After Jesus had finished all his sayings in the hearing of the people, he entered Capernaum. A centurion there had a slave whom he valued highly, and who was ill and close to death.When he heard about Jesus, he sent some Jewish elders to him, asking him to come and heal his slave. When they came to Jesus, they appealed to him earnestly, saying, “He is worthy of having you do this for him, for he loves our people, and it is he who built our synagogue for us.” And Jesus went with them, but when he was not far from the house, the centurion sent friends to say to him, “Lord, do not trouble yourself, for I am not worthy to have you come under my roof; therefore I did not presume to come to you. But only speak the word, and let my servant be healed. For I also am a man set under authority, with soldiers under me; and I say to one, ‘Go,’ and he goes, and to another, ‘Come,’ and he comes, and to my slave, ‘Do this,’ and the slave does it.” When Jesus heard this he was amazed at him, and turning to the crowd that followed him, he said, “I tell you, not even in Israel have I found such faith.” When those who had been sent returned to the house, they found the slave in good health.
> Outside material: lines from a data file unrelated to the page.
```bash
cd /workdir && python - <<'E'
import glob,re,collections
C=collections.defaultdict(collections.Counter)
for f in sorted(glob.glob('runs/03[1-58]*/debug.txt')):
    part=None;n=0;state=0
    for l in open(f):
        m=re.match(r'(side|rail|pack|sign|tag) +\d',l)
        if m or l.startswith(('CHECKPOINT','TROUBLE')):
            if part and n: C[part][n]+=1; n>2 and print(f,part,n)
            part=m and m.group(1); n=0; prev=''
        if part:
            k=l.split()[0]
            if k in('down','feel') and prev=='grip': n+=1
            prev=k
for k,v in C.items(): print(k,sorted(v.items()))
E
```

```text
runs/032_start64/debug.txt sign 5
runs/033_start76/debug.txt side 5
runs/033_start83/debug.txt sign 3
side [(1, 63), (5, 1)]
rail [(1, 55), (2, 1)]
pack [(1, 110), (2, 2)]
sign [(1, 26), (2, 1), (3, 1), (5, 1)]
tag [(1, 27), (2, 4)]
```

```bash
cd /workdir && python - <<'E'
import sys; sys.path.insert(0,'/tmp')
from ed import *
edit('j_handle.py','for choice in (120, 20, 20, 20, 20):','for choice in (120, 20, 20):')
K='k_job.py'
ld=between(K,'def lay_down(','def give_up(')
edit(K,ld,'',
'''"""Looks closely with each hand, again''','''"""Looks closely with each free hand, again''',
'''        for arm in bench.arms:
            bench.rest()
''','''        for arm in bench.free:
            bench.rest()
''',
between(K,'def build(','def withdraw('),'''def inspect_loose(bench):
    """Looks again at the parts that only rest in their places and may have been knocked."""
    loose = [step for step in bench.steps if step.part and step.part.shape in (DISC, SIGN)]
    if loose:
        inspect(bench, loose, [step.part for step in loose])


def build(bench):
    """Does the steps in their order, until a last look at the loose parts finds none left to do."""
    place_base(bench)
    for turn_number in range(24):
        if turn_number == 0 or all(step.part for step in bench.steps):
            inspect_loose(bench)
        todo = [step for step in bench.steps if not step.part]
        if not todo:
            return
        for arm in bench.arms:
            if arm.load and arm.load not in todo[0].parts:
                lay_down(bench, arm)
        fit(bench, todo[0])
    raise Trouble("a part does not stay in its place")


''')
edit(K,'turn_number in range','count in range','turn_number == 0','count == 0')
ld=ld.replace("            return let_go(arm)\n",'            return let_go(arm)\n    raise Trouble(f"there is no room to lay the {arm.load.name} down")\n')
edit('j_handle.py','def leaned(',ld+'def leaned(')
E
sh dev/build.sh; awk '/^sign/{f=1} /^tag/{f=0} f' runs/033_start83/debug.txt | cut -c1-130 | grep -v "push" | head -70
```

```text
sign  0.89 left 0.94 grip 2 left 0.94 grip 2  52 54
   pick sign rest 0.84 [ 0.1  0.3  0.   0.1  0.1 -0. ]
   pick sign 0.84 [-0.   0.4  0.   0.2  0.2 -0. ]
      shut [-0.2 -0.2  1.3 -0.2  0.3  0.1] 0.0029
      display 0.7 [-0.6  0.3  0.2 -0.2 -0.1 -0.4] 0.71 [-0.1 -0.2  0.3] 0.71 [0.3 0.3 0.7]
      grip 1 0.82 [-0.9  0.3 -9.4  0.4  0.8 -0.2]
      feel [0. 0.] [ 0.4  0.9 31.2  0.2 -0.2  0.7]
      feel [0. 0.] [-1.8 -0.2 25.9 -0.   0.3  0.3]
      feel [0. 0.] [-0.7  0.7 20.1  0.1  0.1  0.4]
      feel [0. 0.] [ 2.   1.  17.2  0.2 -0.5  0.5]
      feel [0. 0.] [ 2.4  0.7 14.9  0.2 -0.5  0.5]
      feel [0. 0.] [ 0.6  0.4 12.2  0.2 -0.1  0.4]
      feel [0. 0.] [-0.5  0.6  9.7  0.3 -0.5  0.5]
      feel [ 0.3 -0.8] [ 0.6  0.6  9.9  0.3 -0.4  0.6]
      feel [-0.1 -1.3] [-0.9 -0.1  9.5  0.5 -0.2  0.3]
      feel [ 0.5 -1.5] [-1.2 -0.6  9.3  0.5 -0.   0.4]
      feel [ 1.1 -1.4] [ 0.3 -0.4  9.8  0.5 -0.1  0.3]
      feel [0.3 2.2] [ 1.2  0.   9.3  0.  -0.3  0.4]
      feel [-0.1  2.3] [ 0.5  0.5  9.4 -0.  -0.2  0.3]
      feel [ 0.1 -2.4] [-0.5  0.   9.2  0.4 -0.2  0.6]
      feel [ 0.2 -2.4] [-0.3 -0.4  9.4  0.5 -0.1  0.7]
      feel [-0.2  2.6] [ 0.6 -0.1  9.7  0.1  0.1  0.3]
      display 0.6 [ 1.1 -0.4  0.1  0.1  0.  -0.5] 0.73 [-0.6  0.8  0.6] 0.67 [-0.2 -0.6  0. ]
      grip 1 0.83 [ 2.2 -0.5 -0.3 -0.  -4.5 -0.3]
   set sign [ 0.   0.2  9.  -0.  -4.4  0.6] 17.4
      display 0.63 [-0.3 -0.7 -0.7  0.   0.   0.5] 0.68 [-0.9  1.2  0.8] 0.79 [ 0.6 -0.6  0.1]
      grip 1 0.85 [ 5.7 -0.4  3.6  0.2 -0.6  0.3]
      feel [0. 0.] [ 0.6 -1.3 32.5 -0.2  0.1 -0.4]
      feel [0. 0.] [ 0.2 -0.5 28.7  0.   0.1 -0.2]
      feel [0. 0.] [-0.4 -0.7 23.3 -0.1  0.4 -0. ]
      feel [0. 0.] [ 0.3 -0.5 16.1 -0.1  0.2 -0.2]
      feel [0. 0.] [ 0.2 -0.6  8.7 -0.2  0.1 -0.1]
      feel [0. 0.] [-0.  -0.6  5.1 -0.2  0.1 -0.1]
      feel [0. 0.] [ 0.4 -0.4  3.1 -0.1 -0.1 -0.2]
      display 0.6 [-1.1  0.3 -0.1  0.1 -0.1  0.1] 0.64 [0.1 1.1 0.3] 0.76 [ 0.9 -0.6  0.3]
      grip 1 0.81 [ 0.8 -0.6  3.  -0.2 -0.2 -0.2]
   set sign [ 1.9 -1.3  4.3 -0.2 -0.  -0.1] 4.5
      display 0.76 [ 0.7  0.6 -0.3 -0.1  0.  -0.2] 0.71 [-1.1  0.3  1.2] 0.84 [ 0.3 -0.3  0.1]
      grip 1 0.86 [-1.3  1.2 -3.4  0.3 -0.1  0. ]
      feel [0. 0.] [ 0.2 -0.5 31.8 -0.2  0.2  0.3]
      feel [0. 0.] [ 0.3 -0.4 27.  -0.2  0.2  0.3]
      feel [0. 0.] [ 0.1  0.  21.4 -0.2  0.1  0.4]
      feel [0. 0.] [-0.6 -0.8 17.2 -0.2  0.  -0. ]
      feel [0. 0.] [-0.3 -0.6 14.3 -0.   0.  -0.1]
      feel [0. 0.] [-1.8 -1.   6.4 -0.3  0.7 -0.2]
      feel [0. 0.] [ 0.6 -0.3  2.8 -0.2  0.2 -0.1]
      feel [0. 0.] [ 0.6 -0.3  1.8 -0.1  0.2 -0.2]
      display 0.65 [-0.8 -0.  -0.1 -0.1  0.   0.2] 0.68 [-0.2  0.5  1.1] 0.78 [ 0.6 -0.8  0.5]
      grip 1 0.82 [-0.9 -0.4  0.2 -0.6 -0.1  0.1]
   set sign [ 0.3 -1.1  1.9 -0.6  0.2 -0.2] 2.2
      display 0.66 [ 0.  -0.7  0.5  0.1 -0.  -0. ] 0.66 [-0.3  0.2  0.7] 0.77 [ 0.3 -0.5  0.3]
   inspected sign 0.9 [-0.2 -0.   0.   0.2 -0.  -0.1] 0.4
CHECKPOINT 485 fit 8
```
They were on the way, just walking into town, the town that was kind of headquarters for this traveling band of teacher and learners. Just another day, you know? All of a sudden, the Jewish leaders approach Jesus. Uh-oh, you might think — and you’d have reason to think that, wouldn’t you??

But this particular crowd of Jewish people is very different from so many we read about in the gospels. They are friendly, not adversarial; they bring a request that is legit, not a ‘test’ of some kind. And . . . here is the kicker . . . they speak kindly and positively about a Roman, a Roman soldier, even.

Think about that for a moment. By and large, the relationship between conquered and conquerers has been iffy at best; downright hostile, at worst. Yet here we have the very unique situation of Jewish leaders coming to Jewish Jesus and asking him to consider the request of a Roman centurion.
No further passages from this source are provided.